Paris (AFP) – Le Premier ministre français François Bayrou a survécu jeudi à son premier vote de censure au Parlement après que la motion, présentée par l’opposition de gauche, n’ait pas réussi à gagner du terrain auprès de l’extrême droite.
Le défi à l’Assemblée nationale est intervenu après la déclaration de Bayrou cette semaine sur son programme politique gouvernemental, dans laquelle il a ouvert la porte à de nouvelles négociations sur une réforme des retraites en 2023 « sans tabou », mais a également déclaré que les déficits « excessifs » de la France devaient être réduits le budget de cette année.
Ce discours a suscité la condamnation de la plupart des partis d’opposition au Parlement où Bayrou – en fonction seulement depuis le mois dernier – est bien loin d’avoir la majorité absolue, ce qui rend son gouvernement très vulnérable à tout vote de censure qui, en cas de succès, l’obligerait à démissionner.
Jordan Bardella, le leader du Rassemblement national (RN) d’extrême droite, l’a qualifié de « paroles en l’air » d’un « homme de continuité sans âme ».
Mais les partisans de la motion de censure, présentée par le parti d’extrême gauche La France Insoumise (LFI), n’ont pas réussi à obtenir le soutien du RN.
« Nous ne pensons pas qu’un vote de censure doive être un gadget pour créer du buzz », a déclaré le député RN Jean-Philippe Tanguy avant le vote.
Le vice-président du RN, Sébastien Chenu, a ajouté avant le vote que son parti jugerait le gouvernement « non pas sur ses paroles, mais sur ses actes ».
Tanguy a toutefois prévenu que le RN pourrait encore se rallier à Bayrou sur son budget pour 2025, qui est en retard après le renversement du précédent gouvernement de Michel Barnier en raison de ses plans d’austérité.
L’annonce du budget du nouveau gouvernement constituerait un « moment de vérité », a déclaré Tanguy.

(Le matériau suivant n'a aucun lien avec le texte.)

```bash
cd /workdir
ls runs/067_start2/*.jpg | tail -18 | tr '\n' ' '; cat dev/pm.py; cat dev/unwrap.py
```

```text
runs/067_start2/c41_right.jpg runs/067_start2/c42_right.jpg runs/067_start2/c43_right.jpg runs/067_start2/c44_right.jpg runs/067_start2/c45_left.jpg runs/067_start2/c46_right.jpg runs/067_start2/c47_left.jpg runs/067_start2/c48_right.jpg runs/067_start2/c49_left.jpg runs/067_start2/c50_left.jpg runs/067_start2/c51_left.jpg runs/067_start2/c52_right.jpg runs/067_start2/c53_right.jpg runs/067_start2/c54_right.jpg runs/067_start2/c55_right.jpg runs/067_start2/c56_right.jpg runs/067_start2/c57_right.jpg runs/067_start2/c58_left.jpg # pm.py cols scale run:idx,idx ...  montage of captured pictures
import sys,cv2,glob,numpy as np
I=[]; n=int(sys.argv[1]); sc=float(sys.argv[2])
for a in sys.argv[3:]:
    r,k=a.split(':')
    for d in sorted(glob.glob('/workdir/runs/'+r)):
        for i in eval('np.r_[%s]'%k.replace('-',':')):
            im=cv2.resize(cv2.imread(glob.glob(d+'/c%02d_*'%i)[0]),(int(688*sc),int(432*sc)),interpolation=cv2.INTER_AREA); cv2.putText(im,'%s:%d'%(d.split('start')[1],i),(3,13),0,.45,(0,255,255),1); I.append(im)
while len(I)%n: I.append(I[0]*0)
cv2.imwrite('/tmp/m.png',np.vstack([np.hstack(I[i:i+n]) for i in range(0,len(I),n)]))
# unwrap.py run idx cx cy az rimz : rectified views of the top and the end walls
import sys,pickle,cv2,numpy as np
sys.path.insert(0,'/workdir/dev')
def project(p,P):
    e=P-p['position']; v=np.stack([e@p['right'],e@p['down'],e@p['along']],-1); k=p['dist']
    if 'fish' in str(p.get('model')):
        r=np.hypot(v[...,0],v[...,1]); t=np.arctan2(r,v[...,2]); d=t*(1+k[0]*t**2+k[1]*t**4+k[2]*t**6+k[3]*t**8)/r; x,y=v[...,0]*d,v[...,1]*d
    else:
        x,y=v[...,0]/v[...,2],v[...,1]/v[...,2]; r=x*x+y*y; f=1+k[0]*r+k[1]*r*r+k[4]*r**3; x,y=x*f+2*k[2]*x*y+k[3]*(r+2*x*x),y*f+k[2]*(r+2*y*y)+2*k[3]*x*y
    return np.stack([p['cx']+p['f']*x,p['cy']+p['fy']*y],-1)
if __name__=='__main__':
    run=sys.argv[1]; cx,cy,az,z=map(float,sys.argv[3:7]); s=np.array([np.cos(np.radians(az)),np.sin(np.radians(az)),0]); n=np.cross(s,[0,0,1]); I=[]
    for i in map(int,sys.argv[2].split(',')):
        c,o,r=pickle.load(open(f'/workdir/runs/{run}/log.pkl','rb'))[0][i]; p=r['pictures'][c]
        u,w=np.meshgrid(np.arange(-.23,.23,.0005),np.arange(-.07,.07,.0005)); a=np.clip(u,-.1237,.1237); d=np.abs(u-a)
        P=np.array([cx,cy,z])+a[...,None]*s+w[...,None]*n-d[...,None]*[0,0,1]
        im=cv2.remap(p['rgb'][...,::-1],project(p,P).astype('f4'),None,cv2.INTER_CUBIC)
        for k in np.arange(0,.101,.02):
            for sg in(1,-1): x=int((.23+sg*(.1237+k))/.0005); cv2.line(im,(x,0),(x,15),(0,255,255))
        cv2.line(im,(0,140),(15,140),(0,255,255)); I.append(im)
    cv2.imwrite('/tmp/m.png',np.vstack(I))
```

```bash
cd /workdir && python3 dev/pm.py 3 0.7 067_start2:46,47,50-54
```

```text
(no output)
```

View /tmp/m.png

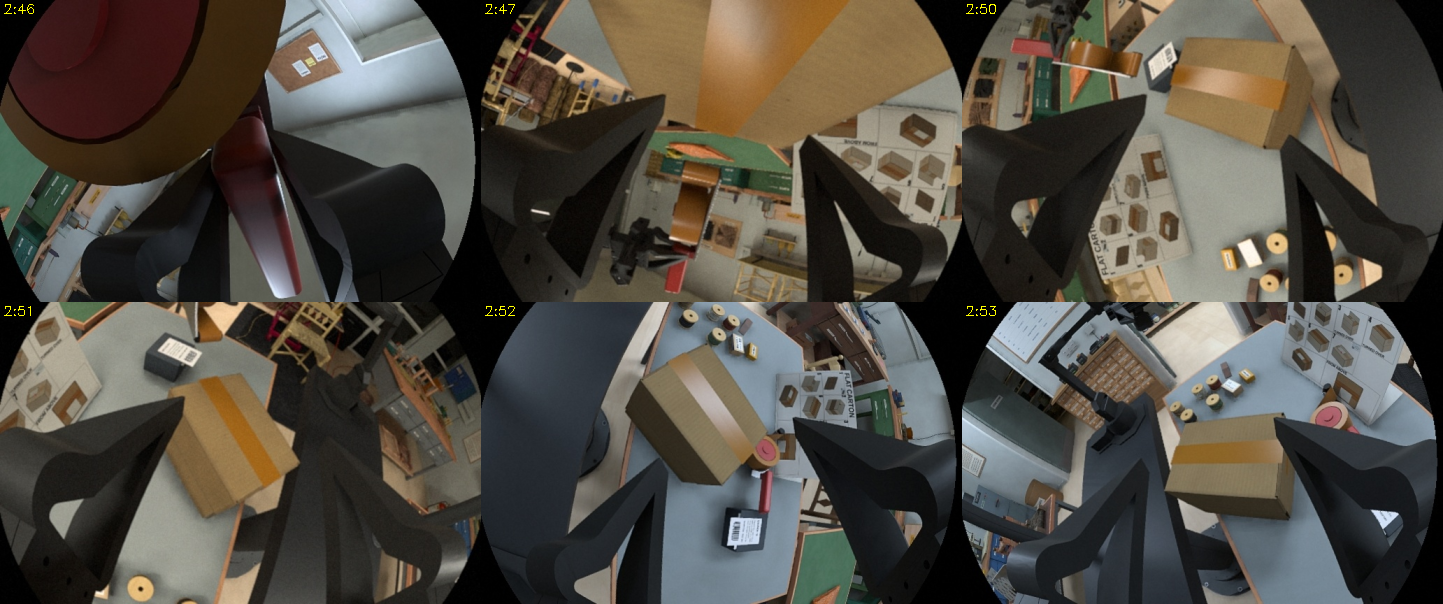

Le Premier ministre français s’engage à rouvrir les négociations sur la réforme des retraites dans un contexte de crise de la dette croissante
« Un autre chemin »
La quasi-certitude de la défaite à l’approche du vote n’a guère entamé la combativité de LFI.
« Monsieur le Premier ministre, les jours de mécontentement de votre gouvernement sont comptés », a déclaré le coordinateur de LFI Manuel Bompard au début du débat sur la motion de censure.
« Et quand il tombera, le monarque suivra », a-t-il déclaré, en référence au président Emmanuel Macron, qui a nommé le mois dernier Bayrou quatrième Premier ministre français d’ici un an.
Bayrou, quant à lui, a accusé l’extrême gauche de tenter d’entraîner la France sur la voie des « luttes intestines ».
Le Premier ministre a salué la décision des socialistes de refuser le soutien à la motion LFI, bien qu’ils soient alliés avec LFI depuis les élections législatives de l’année dernière.
La défection des socialistes montre qu' »une autre voie vers la compréhension est en train de s’ouvrir », a déclaré Bayrou.
Le leader incendiaire de LFI, Jean-Luc Mélenchon, a déclaré jeudi soir que Bayrou « vient de marquer un point » grâce à « ceux qui dirigent aujourd’hui les socialistes et nous ont affaiblis ».
Mais il a nié que l’alliance de gauche du Nouveau Front populaire (NFP) se soit brisée malgré le refus des socialistes de soutenir le renversement de Bayrou.
De leur côté, les écologistes et les communistes, qui font tous deux partie du NFP, ont clairement fait savoir qu’ils comptaient poursuivre les discussions avec le gouvernement malgré leur vote en faveur de la motion.
Le vote de censure a obtenu le soutien de 131 députés, bien loin des 288 nécessaires pour être adopté.
La politique française a été plongée dans le chaos l’année dernière lorsque Macron a convoqué des élections pour sortir de l’impasse politique, mais le vote a ramené une Chambre basse désespérément divisée.
Macron a reconnu que sa décision de dissoudre l’Assemblée nationale avait conduit à des « divisions » et à une « instabilité ».
Les règles constitutionnelles signifient que de nouvelles élections législatives ne peuvent être convoquées avant juillet.